Hôzuki

De Aki Shimazaki
Editions Leméac/Actes Sud

Résumé de l’éditeur :
Mitsuko tient une librairie d’occasion spécialisée en ouvrages philosophiques. Elle y coule des jours sereins avec sa mère et Tarô, son fils sourd et muet. Chaque vendredi soir, pourtant, elle redevient entraîneuse dans un bar haut de gamme. Ce travail lui permet d’assurer son indépendance financière, et elle apprécie ses discussions avec les intellectuels qui fréquentent l’établissement.
Un jour, une femme distinguée passe à la boutique accompagnée de sa fillette, et les enfants de chacune sont immédiatement attirés l’un par l’autre. Sur l’insistance de la dame et pour faire plaisir à Tarô, bien qu’elle évite habituellement de nouer des amitiés, Mitsuko acceptera de les revoir. Cette rencontre pourrait toutefois mettre en péril l’équilibre de sa famille.
Aki Shimazaki sonde ici la nature de l’amour maternel. Tout en finesse, elle en interroge la fibre et la force des liens.

Mon avis :
Hôsuki est l’histoire de deux femmes que tout oppose. L’une, issue d’un milieu modeste, forte et indépendante, l’autre, issue d’un milieu aisé, soumise et fragile.
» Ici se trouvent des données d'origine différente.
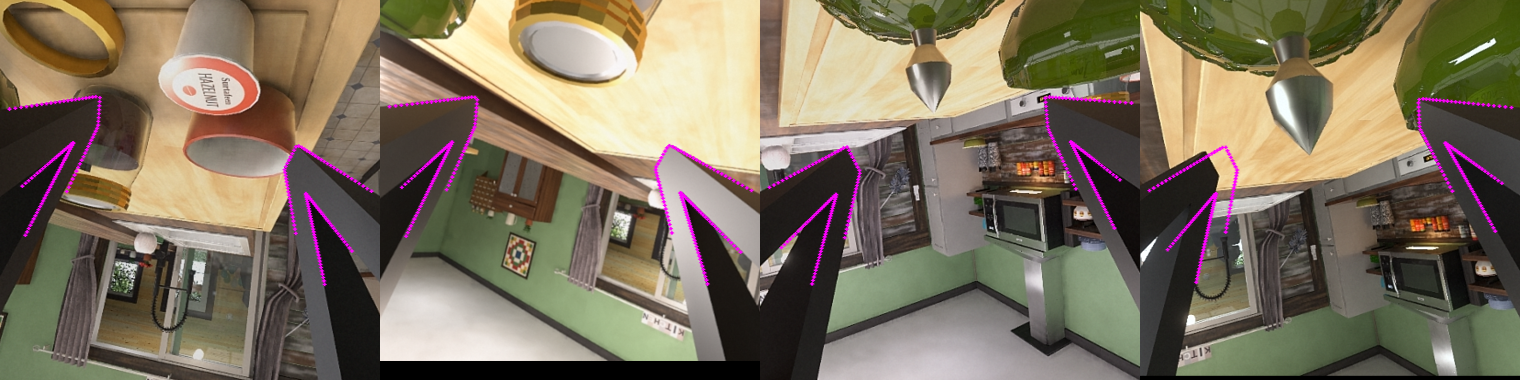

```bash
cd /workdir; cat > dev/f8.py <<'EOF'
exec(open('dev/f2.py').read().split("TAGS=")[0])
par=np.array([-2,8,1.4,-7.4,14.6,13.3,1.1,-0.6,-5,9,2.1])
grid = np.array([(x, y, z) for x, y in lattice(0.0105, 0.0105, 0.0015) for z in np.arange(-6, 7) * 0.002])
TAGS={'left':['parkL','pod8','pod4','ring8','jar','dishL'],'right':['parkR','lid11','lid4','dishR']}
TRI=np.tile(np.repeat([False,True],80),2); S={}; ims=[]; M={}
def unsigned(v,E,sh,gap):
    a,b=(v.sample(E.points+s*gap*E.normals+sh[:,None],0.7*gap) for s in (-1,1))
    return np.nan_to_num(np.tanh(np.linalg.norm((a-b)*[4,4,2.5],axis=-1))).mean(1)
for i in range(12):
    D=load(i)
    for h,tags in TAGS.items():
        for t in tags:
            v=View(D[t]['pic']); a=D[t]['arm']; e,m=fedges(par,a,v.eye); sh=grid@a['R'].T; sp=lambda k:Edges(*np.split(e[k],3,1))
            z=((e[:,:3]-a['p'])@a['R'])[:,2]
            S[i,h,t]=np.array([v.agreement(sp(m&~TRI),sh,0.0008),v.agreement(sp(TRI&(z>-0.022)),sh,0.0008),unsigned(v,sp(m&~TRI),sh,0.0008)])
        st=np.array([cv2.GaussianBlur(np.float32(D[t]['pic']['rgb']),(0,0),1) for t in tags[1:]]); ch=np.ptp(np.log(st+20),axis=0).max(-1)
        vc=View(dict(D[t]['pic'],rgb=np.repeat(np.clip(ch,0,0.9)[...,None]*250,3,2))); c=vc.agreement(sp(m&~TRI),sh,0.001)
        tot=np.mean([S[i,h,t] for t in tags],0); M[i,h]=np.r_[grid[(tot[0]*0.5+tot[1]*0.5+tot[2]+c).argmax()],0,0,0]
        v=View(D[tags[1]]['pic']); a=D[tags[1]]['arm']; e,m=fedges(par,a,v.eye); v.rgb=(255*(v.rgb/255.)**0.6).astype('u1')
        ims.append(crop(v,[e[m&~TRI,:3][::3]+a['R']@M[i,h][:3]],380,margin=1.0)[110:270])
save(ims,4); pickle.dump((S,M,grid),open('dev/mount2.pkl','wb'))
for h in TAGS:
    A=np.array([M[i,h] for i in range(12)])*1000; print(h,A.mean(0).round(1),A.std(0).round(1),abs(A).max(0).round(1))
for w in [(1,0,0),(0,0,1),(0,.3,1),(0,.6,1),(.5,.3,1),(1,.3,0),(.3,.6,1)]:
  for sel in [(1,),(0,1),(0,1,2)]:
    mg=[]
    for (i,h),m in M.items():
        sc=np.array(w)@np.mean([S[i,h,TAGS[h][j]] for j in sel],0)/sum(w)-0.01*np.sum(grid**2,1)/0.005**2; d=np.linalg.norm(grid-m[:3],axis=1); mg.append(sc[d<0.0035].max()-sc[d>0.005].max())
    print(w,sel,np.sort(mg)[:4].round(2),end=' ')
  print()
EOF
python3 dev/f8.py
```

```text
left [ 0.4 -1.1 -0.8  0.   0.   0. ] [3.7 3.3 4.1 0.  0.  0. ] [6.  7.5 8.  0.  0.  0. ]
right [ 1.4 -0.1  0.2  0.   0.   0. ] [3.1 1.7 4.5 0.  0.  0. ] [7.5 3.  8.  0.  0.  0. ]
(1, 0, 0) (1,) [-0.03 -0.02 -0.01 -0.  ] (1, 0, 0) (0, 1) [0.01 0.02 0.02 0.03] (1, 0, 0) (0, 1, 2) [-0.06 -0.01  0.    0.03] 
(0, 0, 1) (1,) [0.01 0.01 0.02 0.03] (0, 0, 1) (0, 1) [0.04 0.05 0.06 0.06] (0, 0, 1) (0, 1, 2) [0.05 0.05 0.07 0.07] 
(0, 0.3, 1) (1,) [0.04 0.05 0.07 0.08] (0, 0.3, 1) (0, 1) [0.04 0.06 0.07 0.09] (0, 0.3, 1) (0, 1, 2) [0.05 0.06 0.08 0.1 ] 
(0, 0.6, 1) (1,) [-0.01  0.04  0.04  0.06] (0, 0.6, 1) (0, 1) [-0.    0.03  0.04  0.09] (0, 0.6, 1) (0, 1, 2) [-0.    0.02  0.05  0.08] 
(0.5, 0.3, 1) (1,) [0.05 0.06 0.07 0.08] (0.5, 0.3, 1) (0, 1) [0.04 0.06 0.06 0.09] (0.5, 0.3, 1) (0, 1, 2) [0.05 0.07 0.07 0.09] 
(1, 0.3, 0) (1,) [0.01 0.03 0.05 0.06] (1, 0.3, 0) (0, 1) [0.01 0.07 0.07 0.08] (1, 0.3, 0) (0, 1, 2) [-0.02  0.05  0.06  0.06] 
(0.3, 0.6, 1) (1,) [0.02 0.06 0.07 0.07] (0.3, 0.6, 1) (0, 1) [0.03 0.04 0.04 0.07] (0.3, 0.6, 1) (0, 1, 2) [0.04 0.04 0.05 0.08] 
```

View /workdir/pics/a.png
Elles ont pourtant en commun  l’amour qu’elles portent à leur enfant et un passé trouble que chacune s’emploie à cacher.
L’usage du présent donne un rythme particulier à cette histoire, une espèce de lenteur agréable qui laisse au lecteur le temps de comprendre et d’apprécier chaque passage comme si, à chaque chapitre, il passait d’un tableau à un autre et en analysait chaque contour.
Est-ce parce que la trame se passe dans une librairie, ou  parce que la philosophie y prend une large part, Hôsuki fut un moment de lecture exceptionnel, un pont entre religion et philosophie.
J’ai apprécié chaque mot, chaque phrase écrite avec élégance, chaque questionnement que pose ce livre et en particulier celui qui concerne l’amour filial.